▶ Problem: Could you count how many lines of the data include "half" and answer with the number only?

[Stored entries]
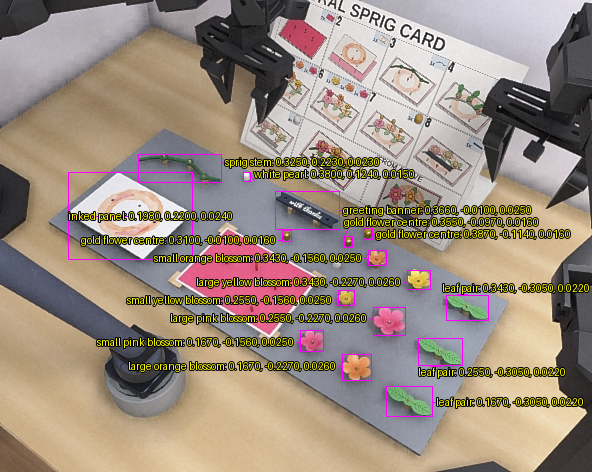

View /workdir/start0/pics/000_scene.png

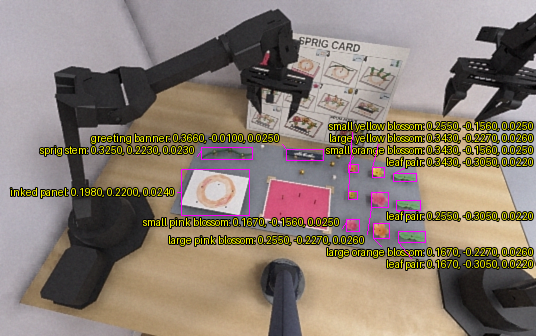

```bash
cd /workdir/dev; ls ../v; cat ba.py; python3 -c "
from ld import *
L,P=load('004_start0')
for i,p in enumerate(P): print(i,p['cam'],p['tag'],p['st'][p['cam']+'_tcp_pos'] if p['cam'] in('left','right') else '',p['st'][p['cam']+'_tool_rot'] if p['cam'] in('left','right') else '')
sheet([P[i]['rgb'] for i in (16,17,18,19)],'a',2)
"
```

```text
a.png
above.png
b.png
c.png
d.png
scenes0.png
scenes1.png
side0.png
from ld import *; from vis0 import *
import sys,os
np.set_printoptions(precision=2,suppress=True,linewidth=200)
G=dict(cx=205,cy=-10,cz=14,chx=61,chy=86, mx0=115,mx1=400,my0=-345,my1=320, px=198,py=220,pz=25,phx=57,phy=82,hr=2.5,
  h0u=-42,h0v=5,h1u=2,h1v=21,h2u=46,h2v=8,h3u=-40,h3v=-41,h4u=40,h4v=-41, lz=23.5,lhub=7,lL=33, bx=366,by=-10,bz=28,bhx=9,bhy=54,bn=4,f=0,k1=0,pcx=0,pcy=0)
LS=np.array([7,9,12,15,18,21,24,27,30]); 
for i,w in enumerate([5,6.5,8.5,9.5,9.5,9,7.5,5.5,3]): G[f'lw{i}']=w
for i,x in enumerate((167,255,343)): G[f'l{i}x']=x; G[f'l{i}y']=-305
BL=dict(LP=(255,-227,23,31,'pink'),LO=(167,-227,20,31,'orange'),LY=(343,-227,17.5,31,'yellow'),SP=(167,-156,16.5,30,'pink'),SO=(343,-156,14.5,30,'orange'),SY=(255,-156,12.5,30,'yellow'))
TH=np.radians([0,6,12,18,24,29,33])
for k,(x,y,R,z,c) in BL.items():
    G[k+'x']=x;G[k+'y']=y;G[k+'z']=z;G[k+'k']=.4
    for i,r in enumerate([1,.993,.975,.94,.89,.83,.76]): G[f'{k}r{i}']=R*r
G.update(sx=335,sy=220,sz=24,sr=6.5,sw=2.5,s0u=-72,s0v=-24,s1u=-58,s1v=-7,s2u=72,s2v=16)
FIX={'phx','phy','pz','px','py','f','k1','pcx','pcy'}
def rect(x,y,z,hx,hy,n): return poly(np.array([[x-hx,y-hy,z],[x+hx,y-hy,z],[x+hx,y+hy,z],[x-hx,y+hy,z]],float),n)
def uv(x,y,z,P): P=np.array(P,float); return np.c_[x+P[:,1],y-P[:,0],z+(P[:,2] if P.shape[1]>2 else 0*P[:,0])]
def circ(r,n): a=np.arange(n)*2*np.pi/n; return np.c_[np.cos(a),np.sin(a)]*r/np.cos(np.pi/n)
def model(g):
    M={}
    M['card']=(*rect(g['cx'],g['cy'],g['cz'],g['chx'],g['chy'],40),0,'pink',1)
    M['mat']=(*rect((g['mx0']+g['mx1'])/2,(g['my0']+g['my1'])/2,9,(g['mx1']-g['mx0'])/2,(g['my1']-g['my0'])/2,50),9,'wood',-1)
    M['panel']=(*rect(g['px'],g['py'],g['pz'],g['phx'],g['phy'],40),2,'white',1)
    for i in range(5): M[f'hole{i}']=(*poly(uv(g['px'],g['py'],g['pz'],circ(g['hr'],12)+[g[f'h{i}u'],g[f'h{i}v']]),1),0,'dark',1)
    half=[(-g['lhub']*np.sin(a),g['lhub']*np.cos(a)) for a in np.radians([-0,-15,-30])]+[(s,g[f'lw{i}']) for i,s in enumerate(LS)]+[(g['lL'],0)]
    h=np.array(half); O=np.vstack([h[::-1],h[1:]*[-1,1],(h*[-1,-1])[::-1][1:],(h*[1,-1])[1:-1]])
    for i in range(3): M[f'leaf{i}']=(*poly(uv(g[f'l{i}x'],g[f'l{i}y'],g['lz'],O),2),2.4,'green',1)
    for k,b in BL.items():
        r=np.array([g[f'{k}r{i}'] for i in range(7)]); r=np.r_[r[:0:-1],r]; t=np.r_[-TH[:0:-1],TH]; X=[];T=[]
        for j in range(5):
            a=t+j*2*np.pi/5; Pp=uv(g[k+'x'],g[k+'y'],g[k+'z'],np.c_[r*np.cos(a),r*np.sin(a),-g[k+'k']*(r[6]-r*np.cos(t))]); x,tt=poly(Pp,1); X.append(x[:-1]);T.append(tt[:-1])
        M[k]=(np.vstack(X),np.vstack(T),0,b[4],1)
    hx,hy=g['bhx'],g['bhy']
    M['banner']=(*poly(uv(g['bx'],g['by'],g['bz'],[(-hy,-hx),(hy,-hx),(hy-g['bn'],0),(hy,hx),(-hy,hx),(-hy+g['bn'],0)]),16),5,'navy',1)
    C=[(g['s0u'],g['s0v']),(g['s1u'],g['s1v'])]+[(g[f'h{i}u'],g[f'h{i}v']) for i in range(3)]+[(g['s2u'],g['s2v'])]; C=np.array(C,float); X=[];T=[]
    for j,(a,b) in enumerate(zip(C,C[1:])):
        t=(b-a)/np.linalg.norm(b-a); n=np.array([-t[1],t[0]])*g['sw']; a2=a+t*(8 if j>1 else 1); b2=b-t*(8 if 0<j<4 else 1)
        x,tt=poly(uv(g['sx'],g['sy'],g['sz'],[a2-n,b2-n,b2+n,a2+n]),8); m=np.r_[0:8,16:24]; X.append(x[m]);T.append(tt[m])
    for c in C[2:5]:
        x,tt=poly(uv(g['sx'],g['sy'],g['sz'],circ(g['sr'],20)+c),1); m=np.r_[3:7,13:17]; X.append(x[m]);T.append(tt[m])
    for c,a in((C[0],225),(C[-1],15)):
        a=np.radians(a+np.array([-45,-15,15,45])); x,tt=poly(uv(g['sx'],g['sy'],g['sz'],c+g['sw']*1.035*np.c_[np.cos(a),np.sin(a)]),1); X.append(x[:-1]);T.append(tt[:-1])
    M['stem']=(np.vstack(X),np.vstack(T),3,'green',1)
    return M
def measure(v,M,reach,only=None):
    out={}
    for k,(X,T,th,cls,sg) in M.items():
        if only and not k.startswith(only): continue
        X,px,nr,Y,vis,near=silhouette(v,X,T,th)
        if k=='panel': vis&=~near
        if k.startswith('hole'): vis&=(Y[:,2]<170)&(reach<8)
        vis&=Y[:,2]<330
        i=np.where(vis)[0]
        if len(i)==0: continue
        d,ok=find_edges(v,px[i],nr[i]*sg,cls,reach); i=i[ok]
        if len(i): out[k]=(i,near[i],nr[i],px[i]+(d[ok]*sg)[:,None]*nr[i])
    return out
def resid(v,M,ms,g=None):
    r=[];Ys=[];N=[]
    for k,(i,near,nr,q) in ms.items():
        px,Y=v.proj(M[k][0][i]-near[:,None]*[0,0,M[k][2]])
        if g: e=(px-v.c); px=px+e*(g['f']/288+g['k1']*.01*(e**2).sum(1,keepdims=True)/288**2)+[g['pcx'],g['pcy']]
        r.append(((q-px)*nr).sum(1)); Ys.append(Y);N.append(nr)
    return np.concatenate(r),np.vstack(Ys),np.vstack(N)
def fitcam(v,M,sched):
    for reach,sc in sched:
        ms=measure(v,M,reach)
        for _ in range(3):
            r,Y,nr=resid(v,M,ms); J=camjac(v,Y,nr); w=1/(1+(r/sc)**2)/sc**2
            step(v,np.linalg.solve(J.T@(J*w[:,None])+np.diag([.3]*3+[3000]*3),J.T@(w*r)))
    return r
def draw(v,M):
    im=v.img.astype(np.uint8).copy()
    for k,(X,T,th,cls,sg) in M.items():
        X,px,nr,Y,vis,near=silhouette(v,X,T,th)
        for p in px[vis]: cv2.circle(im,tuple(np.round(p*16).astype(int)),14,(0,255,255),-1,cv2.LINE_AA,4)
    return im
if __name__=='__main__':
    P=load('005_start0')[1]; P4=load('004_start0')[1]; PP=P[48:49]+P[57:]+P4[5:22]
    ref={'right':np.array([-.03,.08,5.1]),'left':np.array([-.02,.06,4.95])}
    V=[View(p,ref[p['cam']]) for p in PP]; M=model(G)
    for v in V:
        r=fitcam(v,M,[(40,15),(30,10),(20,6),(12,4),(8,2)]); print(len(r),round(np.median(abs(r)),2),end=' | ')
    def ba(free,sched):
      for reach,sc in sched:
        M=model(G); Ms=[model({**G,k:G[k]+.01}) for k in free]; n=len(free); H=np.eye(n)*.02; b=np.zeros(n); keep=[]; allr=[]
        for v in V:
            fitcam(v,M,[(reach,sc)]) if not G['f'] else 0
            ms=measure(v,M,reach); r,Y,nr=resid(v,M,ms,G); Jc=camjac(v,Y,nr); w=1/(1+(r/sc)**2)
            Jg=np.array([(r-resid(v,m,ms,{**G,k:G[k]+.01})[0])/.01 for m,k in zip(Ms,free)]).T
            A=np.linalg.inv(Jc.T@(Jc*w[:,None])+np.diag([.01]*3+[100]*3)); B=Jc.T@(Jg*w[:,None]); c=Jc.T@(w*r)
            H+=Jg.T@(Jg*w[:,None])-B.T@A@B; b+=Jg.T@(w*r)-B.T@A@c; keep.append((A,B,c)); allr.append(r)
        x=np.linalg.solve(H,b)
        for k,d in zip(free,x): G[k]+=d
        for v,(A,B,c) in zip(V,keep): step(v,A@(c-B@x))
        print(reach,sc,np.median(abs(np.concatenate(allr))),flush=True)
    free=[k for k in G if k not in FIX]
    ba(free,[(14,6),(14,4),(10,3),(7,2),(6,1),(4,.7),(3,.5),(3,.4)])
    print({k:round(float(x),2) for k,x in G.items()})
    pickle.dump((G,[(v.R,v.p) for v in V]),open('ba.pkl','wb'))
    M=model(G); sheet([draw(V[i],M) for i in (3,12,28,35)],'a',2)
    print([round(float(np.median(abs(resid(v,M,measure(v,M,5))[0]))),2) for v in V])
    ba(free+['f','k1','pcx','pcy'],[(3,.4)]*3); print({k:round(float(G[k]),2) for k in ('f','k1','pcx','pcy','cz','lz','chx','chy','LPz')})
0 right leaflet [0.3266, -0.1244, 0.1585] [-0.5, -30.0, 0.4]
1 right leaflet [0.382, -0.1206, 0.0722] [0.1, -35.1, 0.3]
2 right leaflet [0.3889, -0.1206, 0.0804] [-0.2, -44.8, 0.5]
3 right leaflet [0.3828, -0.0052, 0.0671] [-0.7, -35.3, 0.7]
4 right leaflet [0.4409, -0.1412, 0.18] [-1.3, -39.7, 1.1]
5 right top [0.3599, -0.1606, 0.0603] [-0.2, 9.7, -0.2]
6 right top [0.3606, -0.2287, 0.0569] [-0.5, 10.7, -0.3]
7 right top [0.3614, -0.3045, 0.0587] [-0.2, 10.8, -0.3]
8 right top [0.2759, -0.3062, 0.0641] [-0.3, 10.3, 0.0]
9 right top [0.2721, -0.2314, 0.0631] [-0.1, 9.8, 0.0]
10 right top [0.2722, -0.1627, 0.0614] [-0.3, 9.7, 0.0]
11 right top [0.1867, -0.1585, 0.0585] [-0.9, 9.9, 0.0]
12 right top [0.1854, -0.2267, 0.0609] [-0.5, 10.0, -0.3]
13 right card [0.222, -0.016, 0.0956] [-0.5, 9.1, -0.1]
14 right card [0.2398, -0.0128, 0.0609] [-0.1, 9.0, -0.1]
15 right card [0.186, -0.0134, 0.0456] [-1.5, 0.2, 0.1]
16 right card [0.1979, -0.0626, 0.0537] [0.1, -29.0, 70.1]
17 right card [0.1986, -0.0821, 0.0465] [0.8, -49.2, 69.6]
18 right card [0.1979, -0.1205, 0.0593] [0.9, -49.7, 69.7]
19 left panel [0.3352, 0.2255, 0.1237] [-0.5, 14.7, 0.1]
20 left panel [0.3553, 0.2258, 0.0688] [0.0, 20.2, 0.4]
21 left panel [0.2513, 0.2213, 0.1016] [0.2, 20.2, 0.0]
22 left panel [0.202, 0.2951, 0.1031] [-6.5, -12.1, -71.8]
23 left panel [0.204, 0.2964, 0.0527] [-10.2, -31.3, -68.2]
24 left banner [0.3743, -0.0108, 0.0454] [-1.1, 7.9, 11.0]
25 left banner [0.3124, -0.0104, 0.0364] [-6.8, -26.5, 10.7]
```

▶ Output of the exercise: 2